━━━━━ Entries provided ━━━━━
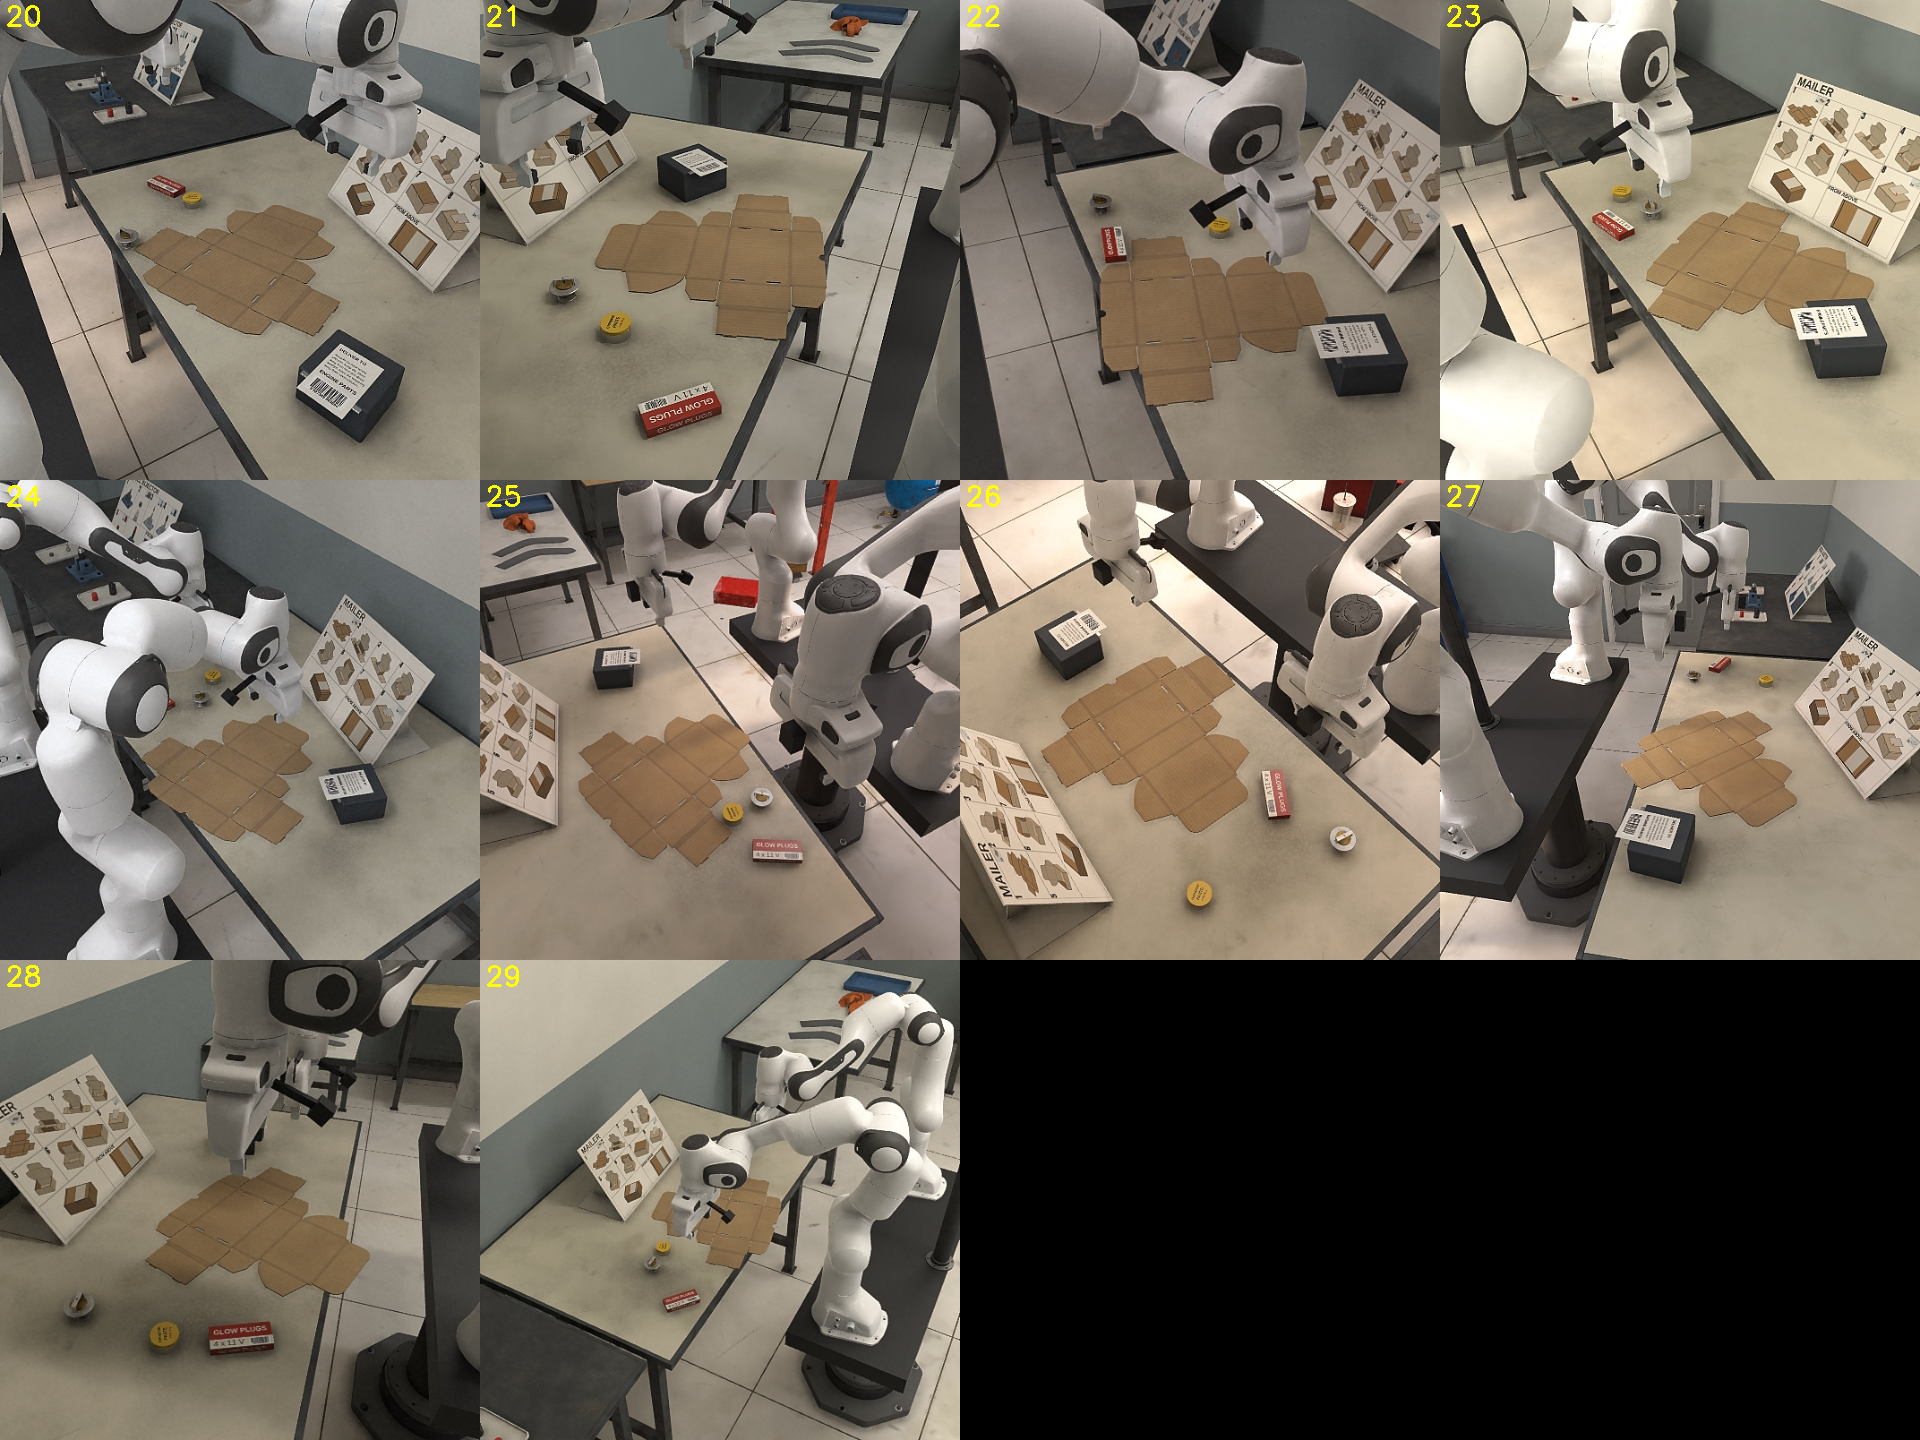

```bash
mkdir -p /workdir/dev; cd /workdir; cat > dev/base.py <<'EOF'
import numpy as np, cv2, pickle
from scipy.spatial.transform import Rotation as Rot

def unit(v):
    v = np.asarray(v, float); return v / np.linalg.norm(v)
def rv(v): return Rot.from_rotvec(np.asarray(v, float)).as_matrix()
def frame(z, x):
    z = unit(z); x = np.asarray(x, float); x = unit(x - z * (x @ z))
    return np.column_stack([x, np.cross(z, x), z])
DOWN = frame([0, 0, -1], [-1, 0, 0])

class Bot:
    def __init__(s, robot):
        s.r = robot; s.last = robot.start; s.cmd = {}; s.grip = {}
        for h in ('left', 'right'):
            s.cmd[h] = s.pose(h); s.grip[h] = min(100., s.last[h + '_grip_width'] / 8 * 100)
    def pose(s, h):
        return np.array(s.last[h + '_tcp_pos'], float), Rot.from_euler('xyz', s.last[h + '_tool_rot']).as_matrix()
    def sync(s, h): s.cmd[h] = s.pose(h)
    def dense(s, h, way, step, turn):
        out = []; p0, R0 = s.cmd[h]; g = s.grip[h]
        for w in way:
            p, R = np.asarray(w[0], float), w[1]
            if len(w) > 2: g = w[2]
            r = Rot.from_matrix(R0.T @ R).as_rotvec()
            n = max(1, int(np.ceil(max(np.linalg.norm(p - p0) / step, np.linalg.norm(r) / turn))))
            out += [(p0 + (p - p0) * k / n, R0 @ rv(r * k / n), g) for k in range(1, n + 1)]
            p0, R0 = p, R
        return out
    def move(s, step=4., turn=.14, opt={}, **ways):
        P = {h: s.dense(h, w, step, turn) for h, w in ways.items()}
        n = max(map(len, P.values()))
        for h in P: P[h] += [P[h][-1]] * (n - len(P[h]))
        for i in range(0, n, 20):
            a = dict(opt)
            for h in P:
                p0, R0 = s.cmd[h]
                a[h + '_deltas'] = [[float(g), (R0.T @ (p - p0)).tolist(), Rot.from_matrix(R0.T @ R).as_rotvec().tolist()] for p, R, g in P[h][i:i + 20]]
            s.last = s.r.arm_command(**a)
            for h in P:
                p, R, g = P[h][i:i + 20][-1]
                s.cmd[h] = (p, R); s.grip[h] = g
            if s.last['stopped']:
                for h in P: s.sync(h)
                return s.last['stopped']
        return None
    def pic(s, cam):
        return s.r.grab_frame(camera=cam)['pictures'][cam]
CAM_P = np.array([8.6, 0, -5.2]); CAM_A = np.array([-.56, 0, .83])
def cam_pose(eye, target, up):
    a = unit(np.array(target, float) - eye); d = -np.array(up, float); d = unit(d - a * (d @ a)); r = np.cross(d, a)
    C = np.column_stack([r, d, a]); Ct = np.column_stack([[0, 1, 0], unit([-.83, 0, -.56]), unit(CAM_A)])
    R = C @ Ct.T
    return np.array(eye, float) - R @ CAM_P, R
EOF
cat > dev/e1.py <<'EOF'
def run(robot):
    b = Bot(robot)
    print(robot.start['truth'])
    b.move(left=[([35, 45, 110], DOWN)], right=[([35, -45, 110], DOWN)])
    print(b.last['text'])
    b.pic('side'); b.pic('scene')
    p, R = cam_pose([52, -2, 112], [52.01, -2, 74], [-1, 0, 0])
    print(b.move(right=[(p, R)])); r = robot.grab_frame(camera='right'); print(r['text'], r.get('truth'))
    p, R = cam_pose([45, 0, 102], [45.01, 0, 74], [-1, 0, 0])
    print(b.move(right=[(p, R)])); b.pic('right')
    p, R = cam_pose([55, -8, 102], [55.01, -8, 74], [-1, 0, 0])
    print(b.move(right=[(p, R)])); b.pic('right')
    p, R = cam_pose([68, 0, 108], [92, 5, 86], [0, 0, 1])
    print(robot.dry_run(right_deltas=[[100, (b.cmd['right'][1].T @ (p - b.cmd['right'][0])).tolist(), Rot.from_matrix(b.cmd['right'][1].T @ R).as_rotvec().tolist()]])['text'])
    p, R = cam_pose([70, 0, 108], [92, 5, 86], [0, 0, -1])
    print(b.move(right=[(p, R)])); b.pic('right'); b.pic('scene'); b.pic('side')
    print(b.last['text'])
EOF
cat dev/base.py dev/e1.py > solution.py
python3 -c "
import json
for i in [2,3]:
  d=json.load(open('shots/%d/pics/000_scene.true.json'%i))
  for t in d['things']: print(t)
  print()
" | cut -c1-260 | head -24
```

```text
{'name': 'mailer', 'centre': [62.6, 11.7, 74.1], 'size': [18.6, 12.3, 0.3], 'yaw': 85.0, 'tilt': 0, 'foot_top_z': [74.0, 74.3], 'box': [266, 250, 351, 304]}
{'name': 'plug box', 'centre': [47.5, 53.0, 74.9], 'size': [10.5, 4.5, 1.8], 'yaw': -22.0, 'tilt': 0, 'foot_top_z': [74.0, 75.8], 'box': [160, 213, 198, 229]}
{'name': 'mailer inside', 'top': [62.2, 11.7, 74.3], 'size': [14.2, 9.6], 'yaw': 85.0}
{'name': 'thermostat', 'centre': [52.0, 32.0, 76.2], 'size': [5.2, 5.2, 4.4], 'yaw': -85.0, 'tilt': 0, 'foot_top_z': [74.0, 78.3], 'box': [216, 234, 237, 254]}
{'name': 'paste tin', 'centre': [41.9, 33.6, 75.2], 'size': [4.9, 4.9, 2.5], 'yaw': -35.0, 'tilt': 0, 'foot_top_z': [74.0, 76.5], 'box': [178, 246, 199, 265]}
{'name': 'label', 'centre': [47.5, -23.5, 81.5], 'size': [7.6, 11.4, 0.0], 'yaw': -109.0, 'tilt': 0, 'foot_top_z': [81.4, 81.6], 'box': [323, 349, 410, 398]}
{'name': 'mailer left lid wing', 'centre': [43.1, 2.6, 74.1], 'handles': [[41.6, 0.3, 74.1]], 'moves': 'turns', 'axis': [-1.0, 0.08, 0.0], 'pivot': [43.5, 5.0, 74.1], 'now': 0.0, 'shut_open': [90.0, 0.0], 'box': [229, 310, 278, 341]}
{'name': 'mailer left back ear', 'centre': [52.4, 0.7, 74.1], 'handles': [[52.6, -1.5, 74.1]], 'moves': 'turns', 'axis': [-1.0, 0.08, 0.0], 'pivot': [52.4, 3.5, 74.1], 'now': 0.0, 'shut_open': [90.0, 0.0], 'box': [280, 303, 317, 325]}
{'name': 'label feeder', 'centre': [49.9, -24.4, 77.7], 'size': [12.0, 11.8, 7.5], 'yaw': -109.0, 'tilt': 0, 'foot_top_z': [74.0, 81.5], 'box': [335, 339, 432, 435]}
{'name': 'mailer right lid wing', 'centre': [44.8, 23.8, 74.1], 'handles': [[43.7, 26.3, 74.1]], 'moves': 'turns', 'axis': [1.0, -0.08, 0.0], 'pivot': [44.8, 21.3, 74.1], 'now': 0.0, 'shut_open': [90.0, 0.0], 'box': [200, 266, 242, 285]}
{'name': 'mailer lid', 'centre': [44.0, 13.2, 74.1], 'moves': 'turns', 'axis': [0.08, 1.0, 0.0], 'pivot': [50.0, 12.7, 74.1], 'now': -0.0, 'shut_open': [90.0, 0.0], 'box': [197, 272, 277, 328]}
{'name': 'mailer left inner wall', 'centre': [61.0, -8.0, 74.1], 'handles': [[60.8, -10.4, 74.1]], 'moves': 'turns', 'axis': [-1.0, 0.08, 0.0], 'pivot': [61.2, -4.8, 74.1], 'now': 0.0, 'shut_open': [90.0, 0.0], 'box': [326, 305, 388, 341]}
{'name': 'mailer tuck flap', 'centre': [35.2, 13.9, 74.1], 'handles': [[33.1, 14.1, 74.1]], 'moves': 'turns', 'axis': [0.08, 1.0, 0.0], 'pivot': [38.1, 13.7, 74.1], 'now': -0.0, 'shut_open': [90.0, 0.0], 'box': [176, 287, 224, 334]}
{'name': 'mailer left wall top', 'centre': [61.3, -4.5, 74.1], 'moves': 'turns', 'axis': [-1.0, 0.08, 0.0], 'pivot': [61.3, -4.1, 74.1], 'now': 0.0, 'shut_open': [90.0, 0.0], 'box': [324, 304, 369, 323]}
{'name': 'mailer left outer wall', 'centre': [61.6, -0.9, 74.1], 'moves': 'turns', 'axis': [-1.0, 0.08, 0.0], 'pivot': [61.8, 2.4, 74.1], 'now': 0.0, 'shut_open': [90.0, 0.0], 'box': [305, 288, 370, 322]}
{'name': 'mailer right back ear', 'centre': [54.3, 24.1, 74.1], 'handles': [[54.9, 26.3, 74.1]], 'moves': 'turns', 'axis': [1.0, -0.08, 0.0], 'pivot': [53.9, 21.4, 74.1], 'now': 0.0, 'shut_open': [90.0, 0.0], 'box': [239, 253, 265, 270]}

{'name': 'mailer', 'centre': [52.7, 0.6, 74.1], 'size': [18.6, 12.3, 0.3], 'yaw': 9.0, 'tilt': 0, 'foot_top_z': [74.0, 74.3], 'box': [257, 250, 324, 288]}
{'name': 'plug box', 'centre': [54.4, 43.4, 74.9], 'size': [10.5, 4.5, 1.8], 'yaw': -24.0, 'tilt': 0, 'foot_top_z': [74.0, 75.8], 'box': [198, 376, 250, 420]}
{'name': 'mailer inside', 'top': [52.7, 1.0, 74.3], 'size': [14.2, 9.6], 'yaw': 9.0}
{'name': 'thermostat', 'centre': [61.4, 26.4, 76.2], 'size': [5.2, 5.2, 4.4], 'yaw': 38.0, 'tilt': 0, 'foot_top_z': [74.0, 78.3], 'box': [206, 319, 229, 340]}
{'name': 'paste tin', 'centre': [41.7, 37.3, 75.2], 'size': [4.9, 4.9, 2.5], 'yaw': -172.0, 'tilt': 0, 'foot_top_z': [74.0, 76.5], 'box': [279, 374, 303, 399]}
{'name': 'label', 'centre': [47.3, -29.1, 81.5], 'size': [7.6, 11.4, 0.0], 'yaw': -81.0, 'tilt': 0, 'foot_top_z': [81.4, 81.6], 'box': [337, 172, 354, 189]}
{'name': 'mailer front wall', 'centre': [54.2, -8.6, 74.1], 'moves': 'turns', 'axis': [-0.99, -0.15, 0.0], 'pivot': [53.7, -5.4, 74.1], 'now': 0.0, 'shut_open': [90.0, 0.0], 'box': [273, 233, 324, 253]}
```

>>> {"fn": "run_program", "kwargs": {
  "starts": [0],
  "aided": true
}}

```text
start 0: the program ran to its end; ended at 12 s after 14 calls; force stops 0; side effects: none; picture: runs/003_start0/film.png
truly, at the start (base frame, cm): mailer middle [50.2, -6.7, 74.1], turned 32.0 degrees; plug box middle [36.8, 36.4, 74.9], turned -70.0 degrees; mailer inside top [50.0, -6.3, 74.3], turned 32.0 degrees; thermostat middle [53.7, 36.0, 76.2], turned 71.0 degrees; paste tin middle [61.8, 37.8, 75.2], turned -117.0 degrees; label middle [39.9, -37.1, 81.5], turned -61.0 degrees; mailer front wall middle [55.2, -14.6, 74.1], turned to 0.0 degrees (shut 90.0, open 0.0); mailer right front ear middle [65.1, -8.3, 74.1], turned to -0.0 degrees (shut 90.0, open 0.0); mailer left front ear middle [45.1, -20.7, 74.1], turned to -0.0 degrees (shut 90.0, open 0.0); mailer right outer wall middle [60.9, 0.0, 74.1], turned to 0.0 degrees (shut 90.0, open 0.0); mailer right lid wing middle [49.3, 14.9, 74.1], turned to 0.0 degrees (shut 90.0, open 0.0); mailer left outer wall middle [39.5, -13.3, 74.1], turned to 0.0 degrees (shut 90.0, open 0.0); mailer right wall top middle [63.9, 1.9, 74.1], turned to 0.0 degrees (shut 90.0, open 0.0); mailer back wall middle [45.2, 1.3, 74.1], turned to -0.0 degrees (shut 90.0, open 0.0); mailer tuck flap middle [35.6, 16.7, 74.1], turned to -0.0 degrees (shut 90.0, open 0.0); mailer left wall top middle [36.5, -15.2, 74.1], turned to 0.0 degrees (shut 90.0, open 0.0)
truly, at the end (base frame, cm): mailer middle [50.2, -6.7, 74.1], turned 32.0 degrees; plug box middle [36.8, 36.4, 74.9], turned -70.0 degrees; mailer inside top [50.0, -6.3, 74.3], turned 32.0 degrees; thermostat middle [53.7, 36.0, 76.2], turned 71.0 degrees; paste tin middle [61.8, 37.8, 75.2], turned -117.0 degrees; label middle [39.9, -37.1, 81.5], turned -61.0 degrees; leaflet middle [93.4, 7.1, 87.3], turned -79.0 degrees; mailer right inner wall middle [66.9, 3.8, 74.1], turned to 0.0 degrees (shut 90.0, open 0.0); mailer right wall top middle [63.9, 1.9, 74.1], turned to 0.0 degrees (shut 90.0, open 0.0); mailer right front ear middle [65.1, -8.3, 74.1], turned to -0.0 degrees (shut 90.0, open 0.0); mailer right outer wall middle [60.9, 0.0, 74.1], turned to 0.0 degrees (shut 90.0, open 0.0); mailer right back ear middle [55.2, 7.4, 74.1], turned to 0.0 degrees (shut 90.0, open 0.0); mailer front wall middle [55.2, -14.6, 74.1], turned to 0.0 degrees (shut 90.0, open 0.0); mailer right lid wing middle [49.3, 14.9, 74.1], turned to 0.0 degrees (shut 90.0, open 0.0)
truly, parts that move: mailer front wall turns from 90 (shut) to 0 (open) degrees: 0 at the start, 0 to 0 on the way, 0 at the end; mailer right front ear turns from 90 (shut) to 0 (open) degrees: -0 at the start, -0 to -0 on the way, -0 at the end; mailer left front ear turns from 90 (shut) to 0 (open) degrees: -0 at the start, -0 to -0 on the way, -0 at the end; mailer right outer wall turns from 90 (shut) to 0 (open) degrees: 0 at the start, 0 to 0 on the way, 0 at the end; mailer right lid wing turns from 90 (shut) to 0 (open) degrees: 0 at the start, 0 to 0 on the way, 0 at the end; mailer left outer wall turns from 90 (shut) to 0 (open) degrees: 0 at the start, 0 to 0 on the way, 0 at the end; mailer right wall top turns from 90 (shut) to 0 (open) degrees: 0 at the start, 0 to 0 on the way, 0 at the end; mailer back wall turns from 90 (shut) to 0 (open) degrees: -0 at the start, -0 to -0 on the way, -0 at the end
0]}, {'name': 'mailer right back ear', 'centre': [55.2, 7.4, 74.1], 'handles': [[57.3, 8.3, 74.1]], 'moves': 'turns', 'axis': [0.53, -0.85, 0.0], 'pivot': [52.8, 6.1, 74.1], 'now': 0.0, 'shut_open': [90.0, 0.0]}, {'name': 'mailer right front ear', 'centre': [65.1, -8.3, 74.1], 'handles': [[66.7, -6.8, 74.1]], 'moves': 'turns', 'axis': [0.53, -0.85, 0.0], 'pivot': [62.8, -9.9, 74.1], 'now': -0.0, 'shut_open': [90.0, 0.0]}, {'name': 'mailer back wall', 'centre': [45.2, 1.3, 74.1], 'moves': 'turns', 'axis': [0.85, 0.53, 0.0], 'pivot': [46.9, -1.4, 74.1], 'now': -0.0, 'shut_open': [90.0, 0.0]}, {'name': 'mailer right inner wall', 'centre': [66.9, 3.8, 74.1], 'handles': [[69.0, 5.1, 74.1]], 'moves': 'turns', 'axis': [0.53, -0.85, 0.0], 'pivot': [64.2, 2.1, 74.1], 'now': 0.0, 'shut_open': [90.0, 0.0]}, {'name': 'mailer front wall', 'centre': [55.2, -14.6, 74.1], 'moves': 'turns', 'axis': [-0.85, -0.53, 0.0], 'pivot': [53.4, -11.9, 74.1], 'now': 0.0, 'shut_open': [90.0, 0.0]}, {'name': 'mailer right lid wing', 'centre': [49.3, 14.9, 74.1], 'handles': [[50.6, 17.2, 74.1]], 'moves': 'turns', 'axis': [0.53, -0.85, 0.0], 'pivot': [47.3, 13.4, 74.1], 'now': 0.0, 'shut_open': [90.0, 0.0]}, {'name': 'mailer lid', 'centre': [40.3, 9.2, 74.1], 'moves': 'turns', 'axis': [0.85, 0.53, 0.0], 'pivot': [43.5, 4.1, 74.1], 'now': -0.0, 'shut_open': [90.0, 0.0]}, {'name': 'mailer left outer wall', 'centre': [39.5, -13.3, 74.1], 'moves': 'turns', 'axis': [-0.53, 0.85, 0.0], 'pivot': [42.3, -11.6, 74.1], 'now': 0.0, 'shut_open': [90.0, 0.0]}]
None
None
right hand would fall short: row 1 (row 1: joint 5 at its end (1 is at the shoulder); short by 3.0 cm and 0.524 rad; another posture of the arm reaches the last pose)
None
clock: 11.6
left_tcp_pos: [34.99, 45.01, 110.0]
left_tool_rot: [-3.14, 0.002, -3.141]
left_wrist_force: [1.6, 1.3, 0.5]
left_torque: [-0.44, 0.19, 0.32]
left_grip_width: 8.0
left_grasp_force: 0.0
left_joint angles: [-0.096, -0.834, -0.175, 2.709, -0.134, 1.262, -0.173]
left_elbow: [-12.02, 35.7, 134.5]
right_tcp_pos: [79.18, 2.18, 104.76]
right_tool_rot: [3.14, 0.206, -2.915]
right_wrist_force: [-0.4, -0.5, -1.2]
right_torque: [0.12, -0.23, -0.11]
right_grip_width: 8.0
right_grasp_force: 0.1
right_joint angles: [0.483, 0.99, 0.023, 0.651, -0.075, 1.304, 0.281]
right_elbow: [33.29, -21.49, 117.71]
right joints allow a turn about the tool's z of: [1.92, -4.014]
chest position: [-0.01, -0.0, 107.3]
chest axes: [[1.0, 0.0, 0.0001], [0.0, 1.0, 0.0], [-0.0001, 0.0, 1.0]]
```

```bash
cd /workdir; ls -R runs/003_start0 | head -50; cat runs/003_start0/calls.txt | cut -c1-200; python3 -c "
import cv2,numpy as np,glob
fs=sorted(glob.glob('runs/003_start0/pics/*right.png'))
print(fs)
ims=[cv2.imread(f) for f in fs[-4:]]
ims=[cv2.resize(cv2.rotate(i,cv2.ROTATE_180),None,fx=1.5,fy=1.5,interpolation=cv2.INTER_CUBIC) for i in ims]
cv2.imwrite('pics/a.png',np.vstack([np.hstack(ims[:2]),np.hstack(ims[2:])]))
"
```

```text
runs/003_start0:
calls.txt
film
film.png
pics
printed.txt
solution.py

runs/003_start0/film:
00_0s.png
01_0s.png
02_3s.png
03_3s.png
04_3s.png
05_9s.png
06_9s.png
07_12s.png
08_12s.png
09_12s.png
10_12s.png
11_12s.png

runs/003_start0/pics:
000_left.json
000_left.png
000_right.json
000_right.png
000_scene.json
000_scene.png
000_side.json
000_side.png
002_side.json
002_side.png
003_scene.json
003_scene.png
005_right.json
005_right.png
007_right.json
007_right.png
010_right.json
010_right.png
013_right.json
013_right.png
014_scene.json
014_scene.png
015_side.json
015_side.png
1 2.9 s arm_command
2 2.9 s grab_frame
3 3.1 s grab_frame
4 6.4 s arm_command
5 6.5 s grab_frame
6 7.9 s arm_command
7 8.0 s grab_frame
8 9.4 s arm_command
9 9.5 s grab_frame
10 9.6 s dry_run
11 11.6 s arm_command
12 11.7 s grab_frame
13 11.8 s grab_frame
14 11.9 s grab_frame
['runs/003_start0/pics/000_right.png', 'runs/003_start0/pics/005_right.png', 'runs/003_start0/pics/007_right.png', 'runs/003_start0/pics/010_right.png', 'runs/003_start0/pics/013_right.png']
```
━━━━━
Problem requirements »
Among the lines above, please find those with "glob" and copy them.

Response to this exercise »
import cv2,numpy as np,glob
fs=sorted(glob.glob('runs/003_start0/pics/*right.png'))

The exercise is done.